Crystallization behaviour of PEO with carbon-based nanonucleants for thermal energy storage

Carbon-based nanoadditives—carbon black, graphite, carbon fibres, single walls carbon nanotubes (SWCNTs) and fullerenes have been processed with poly(ethylene oxide) (PEO) using a melt-solidification method and characterized for thermal energy storage applications. Results of differential scanning calorimetry investigations for PEO and PEO/nanonucleant systems show that the temperature and heat of phase transition depend on the composition of the blends and kind of carbon additives. For the PEO/fullerene and PEO/SWCNTs blends, higher heats of melting in comparison to theoretical values have been observed, with the highest heat of melting for PEO/fullerenes (90/10, w/w) and PEO/SWCNTs (90/10, w/w).
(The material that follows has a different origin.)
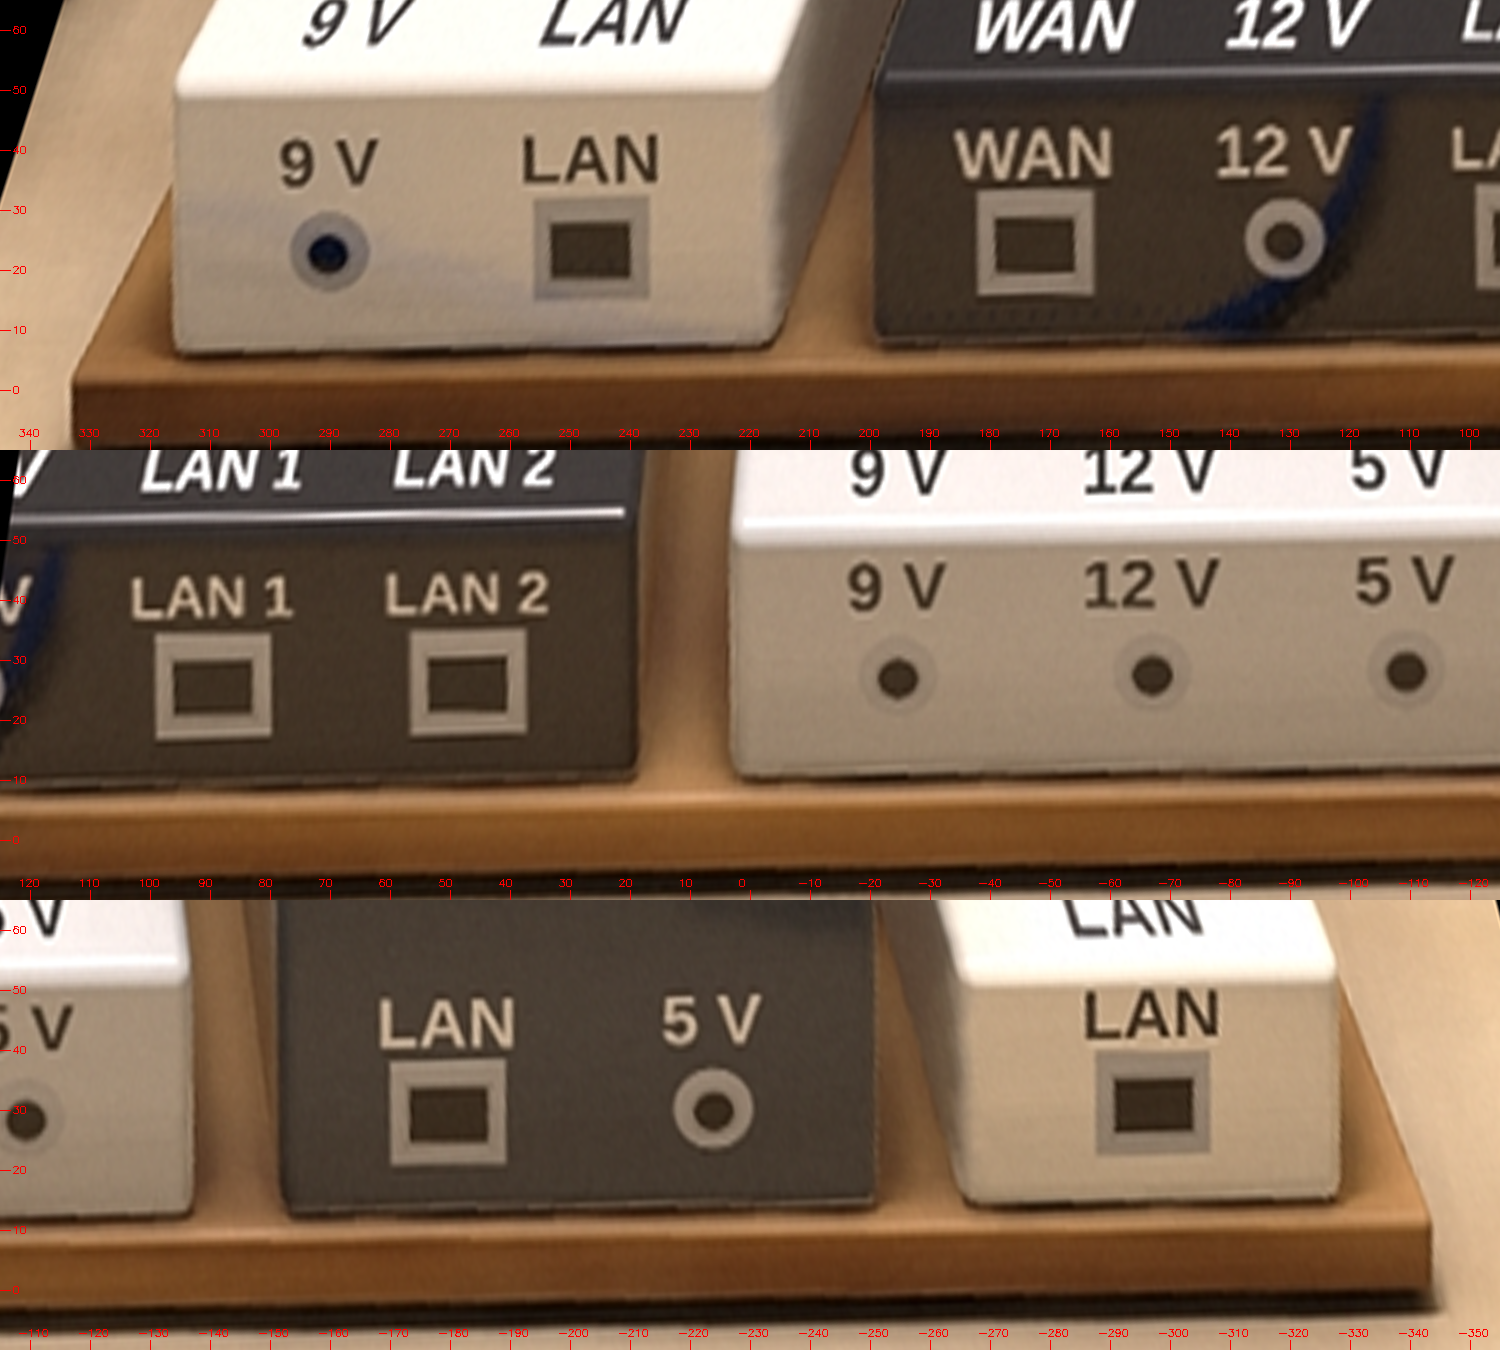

From isothermal kinetic analysis the Avrami exponent for PEO/SWCNTs was calculated as 1.81–2.19, while for PEO/fullerenes (90/10, w/w) its value was in the range of 1.41–2.02. Based on the Hoffman and Weeks theory it has been found that for crystallization of all samples under temperature conditions corresponding to the crystallization regime III, incorporation of SWCNTs and fullerenes lowers the activation energy of nucleation. A shift of absorption bands of C–O stretching vibrations in PEO/SWCNT and PEO/fullerene blends has been found as compared to PEO—the C60 and SWCNT molecules interact with PEO oxygen ethers and reduce the mobility of the polymer chains.